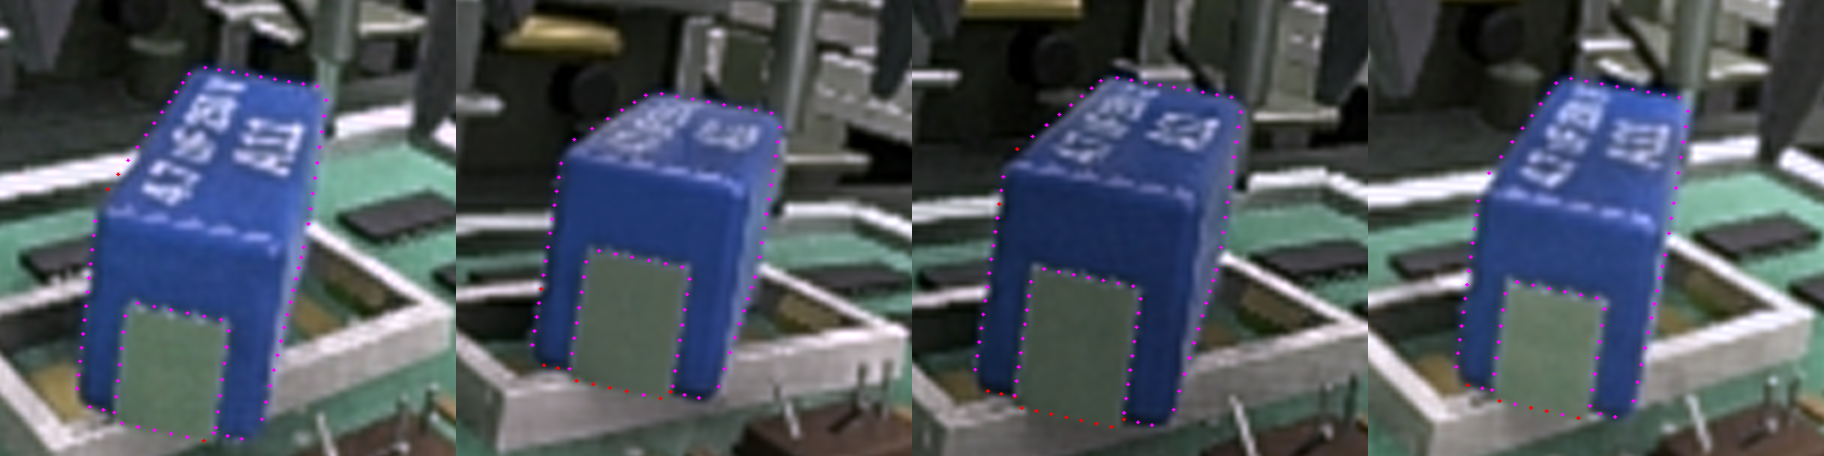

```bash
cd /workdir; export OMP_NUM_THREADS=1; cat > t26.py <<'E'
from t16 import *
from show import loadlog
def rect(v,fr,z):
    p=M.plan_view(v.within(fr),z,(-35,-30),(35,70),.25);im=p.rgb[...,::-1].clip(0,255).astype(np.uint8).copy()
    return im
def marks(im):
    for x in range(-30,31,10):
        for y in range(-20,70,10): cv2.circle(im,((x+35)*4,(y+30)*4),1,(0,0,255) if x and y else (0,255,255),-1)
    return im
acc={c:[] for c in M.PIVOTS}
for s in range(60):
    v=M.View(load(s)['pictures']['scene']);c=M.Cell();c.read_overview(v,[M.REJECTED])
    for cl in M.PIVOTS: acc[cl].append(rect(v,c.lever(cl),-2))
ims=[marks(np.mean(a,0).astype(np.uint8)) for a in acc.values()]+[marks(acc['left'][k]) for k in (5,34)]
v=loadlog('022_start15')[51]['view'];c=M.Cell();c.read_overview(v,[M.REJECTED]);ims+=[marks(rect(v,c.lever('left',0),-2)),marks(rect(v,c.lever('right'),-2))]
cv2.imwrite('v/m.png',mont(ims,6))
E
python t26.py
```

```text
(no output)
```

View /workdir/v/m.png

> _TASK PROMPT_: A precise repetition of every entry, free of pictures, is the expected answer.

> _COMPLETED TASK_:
```bash
cd /workdir; export OMP_NUM_THREADS=1; cat > t26.py <<'E'
from t16 import *
from show import loadlog
def rect(v,fr,z):
    p=M.plan_view(v.within(fr),z,(-35,-30),(35,70),.25);im=p.rgb[...,::-1].clip(0,255).astype(np.uint8).copy()
    return im
def marks(im):
    for x in range(-30,31,10):
        for y in range(-20,70,10): cv2.circle(im,((x+35)*4,(y+30)*4),1,(0,0,255) if x and y else (0,255,255),-1)
    return im
acc={c:[] for c in M.PIVOTS}
for s in range(60):
    v=M.View(load(s)['pictures']['scene']);c=M.Cell();c.read_overview(v,[M.REJECTED])
    for cl in M.PIVOTS: acc[cl].append(rect(v,c.lever(cl),-2))
ims=[marks(np.mean(a,0).astype(np.uint8)) for a in acc.values()]+[marks(acc['left'][k]) for k in (5,34)]
v=loadlog('022_start15')[51]['view'];c=M.Cell();c.read_overview(v,[M.REJECTED]);ims+=[marks(rect(v,c.lever('left',0),-2)),marks(rect(v,c.lever('right'),-2))]
cv2.imwrite('v/m.png',mont(ims,6))
E
python t26.py
```

```text
(no output)
```

View /workdir/v/m.png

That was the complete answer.